ABD’de bir cezaevinde tutuklu olarak yaşayan Maddox’un hayal gücü ve kışkırtıcı anlatımı gerçekten hayranlık uyandırıcı. İki ayrı odada oturan sanat ve hayatı aynı odaya almak için ne yapılmalı diye sormuştum ya yazının başında, sanat, insanın alışkanlıkları ve tedirginlikleri üzerine giderek yapabilir bunu diye bir yanıt oluşuyor zihnimde, romanı okuduktan sonra.

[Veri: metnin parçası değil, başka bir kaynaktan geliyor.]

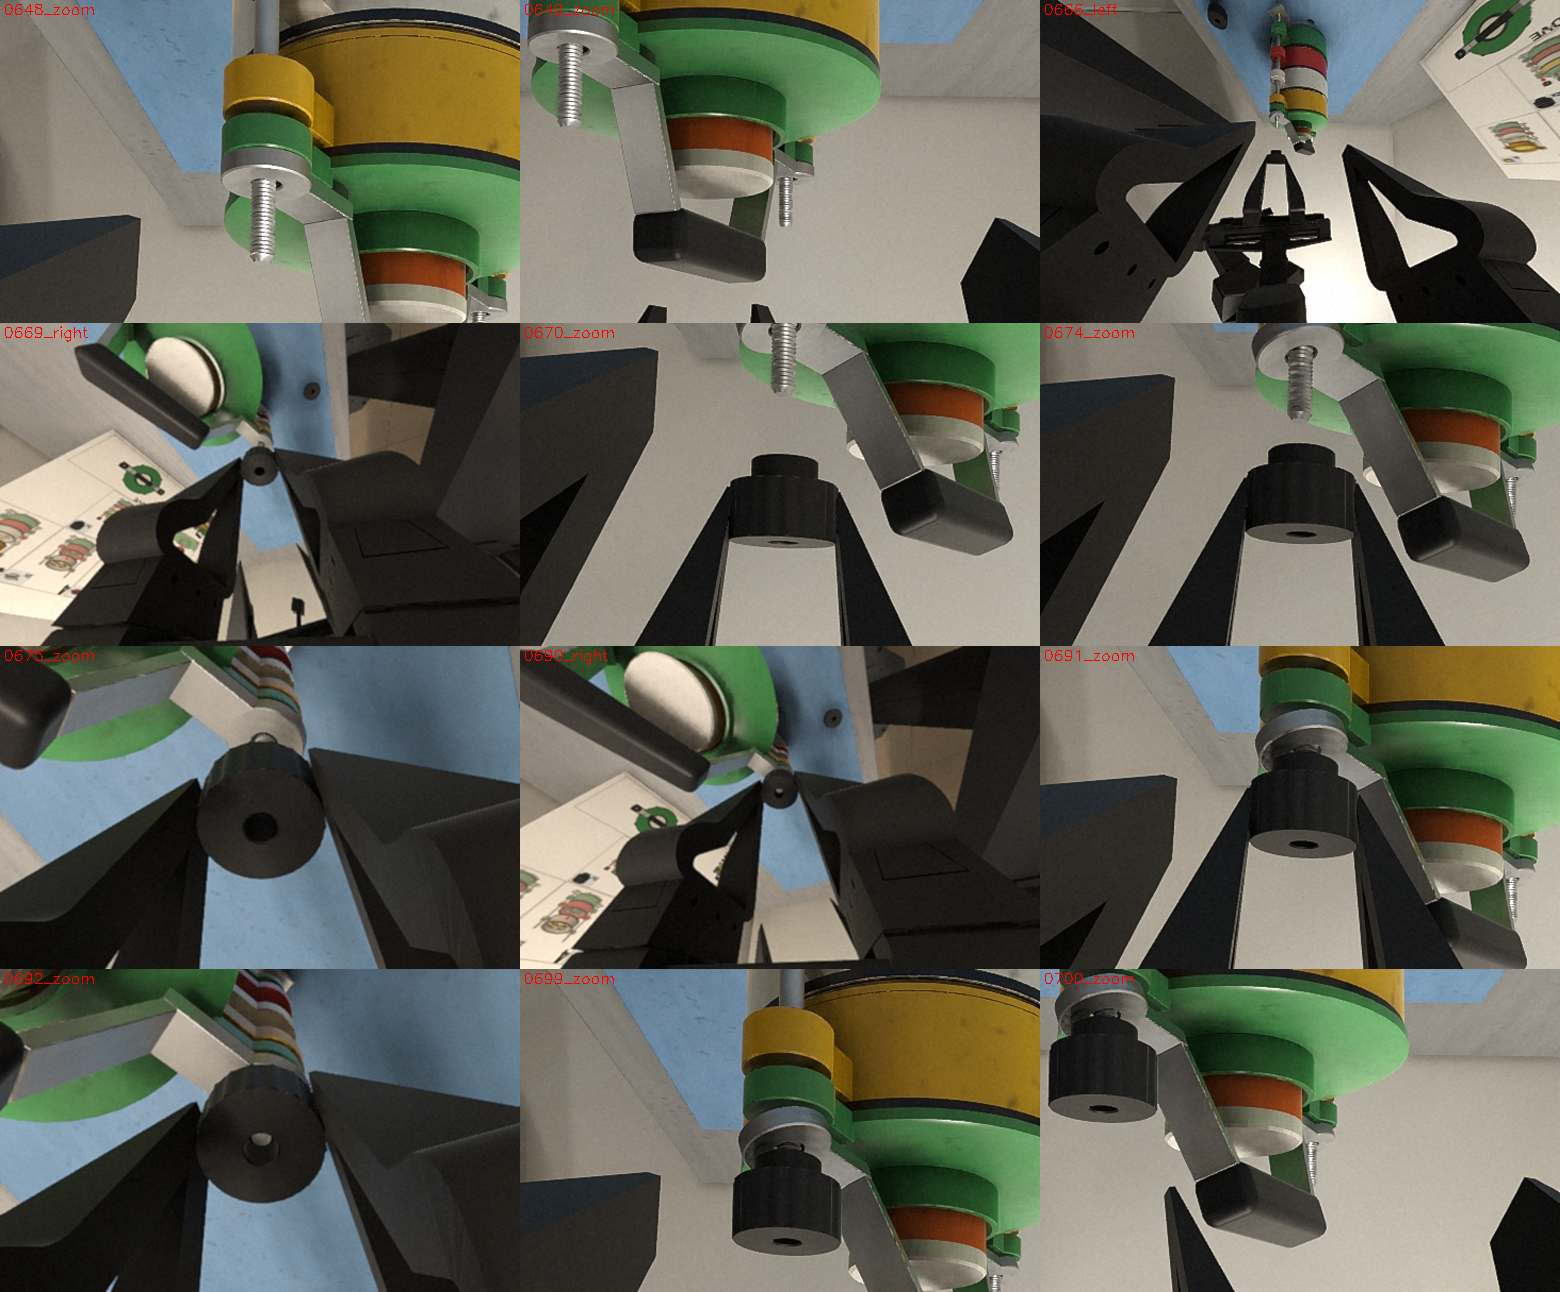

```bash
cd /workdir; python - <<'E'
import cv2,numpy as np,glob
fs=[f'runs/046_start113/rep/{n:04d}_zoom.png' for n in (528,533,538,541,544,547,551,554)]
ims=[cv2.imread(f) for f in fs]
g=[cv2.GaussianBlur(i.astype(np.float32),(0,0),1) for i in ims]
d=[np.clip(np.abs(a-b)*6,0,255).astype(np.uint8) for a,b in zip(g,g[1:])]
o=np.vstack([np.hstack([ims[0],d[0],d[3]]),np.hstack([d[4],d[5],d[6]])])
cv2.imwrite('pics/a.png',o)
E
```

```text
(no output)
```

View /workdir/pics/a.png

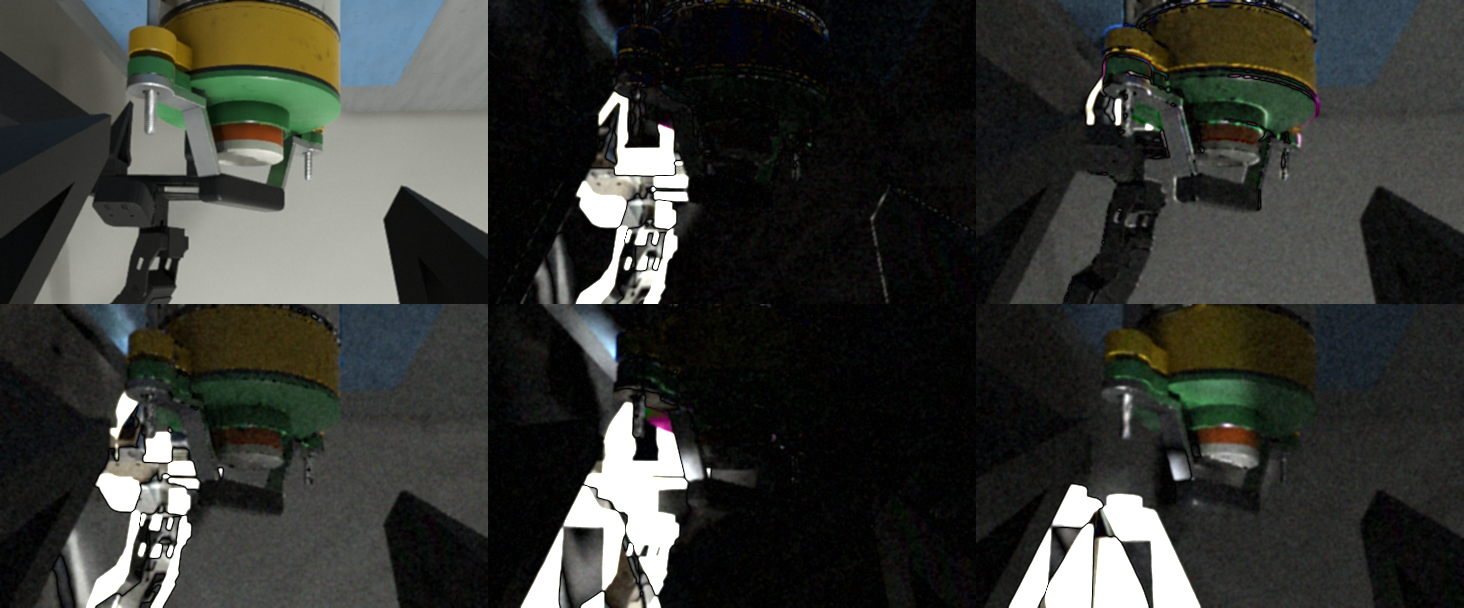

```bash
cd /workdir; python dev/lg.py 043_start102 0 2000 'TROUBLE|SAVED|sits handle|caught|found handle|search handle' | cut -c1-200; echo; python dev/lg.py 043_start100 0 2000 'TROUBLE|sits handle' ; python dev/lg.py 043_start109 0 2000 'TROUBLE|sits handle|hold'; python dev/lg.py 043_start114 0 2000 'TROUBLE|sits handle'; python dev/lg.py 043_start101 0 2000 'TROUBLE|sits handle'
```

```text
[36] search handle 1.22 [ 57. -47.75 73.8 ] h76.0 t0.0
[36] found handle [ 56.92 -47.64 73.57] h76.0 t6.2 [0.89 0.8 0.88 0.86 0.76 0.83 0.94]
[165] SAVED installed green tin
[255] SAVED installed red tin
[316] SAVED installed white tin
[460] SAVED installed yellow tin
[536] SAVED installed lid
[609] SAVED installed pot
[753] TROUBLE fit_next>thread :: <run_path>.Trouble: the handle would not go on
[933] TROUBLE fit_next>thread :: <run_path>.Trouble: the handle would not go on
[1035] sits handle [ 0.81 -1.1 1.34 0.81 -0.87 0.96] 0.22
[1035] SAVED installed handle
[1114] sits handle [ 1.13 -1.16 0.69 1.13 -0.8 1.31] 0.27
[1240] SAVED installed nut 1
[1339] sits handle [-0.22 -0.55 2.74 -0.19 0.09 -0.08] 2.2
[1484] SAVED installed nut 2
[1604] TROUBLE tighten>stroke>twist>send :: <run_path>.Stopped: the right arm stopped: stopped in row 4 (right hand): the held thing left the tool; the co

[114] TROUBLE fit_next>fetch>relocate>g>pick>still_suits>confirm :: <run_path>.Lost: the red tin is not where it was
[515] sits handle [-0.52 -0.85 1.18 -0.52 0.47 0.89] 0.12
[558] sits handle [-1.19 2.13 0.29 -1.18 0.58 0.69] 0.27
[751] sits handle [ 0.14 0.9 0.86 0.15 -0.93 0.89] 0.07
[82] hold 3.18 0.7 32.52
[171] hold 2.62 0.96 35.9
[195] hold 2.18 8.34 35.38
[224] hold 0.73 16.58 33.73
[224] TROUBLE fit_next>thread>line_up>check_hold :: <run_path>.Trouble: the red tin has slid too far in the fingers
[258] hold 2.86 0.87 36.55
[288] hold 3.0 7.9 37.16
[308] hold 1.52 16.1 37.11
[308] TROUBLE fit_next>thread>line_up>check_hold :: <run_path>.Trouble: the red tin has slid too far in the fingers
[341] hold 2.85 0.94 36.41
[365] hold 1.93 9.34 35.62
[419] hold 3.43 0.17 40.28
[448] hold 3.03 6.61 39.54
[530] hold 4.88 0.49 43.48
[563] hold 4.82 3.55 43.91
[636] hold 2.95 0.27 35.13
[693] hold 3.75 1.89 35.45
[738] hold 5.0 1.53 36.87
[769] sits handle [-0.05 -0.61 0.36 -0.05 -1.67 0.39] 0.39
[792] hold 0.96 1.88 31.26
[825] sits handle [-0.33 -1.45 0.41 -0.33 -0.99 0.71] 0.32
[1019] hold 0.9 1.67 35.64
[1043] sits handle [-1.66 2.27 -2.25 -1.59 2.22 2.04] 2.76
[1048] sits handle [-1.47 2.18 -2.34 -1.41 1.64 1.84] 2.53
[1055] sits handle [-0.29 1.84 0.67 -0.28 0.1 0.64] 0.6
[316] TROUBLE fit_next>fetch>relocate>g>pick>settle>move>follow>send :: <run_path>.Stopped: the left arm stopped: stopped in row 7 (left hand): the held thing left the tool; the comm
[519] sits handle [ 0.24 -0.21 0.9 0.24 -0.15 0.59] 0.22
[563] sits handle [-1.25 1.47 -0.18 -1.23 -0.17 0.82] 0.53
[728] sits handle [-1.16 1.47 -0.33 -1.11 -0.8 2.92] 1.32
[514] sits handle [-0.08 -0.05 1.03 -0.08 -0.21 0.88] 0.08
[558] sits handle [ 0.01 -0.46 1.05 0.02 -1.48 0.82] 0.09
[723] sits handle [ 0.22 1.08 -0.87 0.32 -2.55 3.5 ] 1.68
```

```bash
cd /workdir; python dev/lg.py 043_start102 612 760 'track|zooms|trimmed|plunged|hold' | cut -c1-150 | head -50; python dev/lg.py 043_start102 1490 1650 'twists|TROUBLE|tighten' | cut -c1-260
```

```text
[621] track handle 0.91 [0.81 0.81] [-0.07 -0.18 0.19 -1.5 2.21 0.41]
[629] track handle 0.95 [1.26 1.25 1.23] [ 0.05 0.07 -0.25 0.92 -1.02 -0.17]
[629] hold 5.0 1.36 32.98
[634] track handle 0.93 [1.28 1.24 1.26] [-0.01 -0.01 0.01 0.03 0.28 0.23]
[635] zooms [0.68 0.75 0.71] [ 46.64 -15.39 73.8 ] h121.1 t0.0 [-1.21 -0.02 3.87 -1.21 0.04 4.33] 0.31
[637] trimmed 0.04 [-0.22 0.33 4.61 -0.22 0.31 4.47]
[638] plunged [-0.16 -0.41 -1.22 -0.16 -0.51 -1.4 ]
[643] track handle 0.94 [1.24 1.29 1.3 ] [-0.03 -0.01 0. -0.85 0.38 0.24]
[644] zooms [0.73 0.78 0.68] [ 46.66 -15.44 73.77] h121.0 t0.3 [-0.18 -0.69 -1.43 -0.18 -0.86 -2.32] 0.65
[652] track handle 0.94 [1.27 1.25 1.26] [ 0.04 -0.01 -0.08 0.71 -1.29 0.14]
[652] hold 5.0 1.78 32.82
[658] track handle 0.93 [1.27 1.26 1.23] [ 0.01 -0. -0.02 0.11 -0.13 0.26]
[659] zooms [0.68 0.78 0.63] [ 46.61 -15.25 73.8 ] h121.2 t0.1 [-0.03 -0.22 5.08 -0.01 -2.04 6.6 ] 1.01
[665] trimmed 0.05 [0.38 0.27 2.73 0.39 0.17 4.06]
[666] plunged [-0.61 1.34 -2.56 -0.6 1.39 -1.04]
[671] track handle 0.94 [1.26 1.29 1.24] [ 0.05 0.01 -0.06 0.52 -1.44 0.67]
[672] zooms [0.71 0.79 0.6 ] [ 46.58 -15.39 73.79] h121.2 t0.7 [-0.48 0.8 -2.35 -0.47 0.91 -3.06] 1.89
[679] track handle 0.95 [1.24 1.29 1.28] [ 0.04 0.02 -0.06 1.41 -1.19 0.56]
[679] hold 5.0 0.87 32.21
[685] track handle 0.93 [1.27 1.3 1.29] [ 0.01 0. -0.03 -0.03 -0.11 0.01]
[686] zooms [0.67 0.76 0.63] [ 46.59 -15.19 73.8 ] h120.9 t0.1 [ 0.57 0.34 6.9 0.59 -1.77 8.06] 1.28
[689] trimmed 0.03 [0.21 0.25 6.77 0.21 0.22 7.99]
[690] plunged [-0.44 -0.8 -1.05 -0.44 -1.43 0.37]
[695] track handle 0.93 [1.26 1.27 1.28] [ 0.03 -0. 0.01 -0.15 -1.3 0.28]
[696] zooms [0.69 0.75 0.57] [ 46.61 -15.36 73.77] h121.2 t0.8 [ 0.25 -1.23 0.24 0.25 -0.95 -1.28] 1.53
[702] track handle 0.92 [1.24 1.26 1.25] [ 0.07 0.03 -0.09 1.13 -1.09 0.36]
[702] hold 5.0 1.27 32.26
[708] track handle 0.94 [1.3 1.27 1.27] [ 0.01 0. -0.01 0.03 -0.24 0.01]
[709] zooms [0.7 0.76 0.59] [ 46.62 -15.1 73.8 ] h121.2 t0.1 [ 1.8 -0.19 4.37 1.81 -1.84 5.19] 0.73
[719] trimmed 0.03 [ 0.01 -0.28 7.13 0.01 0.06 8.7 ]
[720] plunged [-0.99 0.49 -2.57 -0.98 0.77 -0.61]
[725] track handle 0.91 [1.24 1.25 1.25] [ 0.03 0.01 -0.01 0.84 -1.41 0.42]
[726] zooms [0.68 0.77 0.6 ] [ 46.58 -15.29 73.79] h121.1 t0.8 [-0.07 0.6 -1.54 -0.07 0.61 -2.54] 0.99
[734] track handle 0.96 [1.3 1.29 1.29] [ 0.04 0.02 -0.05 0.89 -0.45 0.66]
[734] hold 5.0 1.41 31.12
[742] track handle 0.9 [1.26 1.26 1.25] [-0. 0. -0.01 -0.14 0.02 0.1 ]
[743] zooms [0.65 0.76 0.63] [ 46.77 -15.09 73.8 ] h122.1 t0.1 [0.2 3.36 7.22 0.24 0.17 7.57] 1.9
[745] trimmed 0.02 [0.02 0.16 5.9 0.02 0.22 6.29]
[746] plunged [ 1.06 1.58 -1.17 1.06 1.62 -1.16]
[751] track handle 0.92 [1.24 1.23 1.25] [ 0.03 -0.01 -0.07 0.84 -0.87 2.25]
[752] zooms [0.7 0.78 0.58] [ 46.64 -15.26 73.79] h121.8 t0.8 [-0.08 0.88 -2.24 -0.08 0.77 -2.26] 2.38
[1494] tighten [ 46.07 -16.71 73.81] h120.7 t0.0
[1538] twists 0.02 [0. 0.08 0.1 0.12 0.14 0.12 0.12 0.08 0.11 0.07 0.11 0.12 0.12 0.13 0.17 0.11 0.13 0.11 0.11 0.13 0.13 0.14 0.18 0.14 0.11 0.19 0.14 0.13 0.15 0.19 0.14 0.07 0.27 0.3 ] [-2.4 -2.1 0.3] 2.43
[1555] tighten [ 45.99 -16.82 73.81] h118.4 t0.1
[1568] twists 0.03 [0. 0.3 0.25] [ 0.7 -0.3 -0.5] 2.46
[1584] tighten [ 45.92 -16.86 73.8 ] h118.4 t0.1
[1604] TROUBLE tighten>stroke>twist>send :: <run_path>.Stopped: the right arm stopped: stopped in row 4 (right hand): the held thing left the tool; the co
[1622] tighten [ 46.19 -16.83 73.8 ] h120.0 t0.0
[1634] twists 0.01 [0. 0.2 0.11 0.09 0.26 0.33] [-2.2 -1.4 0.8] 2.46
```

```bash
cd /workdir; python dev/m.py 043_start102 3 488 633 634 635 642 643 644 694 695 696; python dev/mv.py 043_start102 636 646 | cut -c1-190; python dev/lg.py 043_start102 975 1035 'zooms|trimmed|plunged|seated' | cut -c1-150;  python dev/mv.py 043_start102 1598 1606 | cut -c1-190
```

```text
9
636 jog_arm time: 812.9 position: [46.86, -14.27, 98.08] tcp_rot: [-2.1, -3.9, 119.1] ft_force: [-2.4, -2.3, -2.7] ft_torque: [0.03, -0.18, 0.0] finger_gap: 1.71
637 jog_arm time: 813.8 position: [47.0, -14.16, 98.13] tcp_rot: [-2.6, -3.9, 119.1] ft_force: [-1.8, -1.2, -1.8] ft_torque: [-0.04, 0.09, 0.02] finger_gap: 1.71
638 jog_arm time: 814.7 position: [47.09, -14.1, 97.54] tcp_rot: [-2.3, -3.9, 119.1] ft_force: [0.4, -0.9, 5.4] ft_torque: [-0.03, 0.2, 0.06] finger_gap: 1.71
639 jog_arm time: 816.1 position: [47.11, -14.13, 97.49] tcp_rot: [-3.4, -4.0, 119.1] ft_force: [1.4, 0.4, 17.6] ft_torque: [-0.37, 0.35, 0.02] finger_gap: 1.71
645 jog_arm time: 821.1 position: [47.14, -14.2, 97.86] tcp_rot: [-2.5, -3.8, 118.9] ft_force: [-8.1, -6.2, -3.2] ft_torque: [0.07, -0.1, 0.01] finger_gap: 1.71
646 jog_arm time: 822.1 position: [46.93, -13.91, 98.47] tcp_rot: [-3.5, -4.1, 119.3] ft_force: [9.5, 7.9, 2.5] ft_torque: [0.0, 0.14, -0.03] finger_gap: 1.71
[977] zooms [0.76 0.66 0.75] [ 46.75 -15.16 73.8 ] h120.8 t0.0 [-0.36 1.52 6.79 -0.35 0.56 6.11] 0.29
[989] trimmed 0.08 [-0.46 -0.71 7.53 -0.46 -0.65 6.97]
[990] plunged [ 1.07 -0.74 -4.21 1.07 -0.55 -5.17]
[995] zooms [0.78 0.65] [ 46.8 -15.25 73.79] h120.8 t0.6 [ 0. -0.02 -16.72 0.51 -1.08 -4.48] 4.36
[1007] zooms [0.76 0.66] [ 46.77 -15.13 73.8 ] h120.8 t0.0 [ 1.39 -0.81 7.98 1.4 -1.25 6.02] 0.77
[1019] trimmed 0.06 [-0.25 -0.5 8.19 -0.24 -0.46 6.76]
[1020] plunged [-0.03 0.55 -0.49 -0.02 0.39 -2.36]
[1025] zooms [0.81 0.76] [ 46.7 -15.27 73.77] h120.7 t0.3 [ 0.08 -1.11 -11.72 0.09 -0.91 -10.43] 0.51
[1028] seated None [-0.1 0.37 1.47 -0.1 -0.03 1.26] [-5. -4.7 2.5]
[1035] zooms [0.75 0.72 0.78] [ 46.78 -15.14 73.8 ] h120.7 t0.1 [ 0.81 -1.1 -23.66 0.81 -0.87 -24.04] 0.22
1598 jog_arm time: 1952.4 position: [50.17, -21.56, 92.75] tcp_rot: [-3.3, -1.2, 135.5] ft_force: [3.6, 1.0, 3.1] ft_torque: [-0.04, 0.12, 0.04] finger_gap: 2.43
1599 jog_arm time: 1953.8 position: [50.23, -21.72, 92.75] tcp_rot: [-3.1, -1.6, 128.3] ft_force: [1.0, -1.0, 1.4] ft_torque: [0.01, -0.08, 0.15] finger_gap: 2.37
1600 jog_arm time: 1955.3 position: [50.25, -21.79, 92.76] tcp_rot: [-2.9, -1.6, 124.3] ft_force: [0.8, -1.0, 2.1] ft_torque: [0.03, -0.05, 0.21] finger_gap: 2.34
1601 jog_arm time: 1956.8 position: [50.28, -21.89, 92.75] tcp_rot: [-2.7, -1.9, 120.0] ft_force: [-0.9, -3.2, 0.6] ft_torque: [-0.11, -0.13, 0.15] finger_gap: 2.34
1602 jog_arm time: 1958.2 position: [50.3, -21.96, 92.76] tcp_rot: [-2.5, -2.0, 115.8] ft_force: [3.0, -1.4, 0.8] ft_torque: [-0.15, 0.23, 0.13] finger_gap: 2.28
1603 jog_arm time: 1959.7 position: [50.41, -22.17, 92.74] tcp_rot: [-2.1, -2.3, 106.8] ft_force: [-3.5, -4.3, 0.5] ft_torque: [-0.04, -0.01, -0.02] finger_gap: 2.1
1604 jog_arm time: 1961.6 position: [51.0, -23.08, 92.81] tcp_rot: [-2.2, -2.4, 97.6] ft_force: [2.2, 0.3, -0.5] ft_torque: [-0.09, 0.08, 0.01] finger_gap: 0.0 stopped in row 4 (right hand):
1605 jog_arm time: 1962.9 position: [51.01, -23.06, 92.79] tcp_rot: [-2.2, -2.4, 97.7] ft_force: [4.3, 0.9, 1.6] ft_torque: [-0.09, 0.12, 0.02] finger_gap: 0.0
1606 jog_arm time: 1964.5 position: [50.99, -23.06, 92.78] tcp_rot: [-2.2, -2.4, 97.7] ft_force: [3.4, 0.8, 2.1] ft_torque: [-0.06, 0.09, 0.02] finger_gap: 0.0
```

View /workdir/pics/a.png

Eğer bir sanat eseri, tıpkı romandaki Deirdre ve diğer karakterlerin o film yıldızına yaptığı gibi, okurun uyanışına yardımcı olarak, varoluşuna dair sorular sordurtabiliyor, gerçek hayatta bir yanlışlık anında bulunabilecek doğruları, sanatın hayattan bağımsız olmayan kendi gerçekliği içinde dönüştürüp çoğaltabiliyorsa, sanat ve hayat arasındaki duvarları yıkacak çatlaklar da oluşuyor demektir. Bu çatlakların edebiyatımızda yeterince oluşup oluşmadığı konusunda endişeliyim. Çünkü bu topraklarda, sanatın felsefe ve siyasetle olan ilişkisi, hem eleştiri, hem de üretim düzeyinde sınırlı ve zayıf bir biçimde gelişiyor. Bugün o çok gerçekçi ya da siyasi romanlar yerine Oğuz Atay gibi yazarların okunuyor olması, neden sorusunu atlayarak hazır reçetelerle sanat yapılmaya kalkışılması ve insanın var oluşuna dair soruların toplumsal gerçekliğin gölgesinde kalmasından kaynaklanıyor bence. Oğuz Atay gibi yazarlar, bu sayede kendisini siyasi gören pek çok yazardan daha siyasi romanlar yazmıştır diyebilirim.

Maddox’un yaptığı gibi, bireyin varoluş ve kimlik meselesini kendisine temel alan yapıtlara, gittikçe karmaşıklaşan günümüz toplumunda daha büyük bir ihtiyaç var. Uyutan değil, uyandıran sanat yapıtları çoğaldıkça, hayat ve sanat aynı odada oturacak ve belki aralarında bu sayede devrimi konuşma imkânı bulacaklar.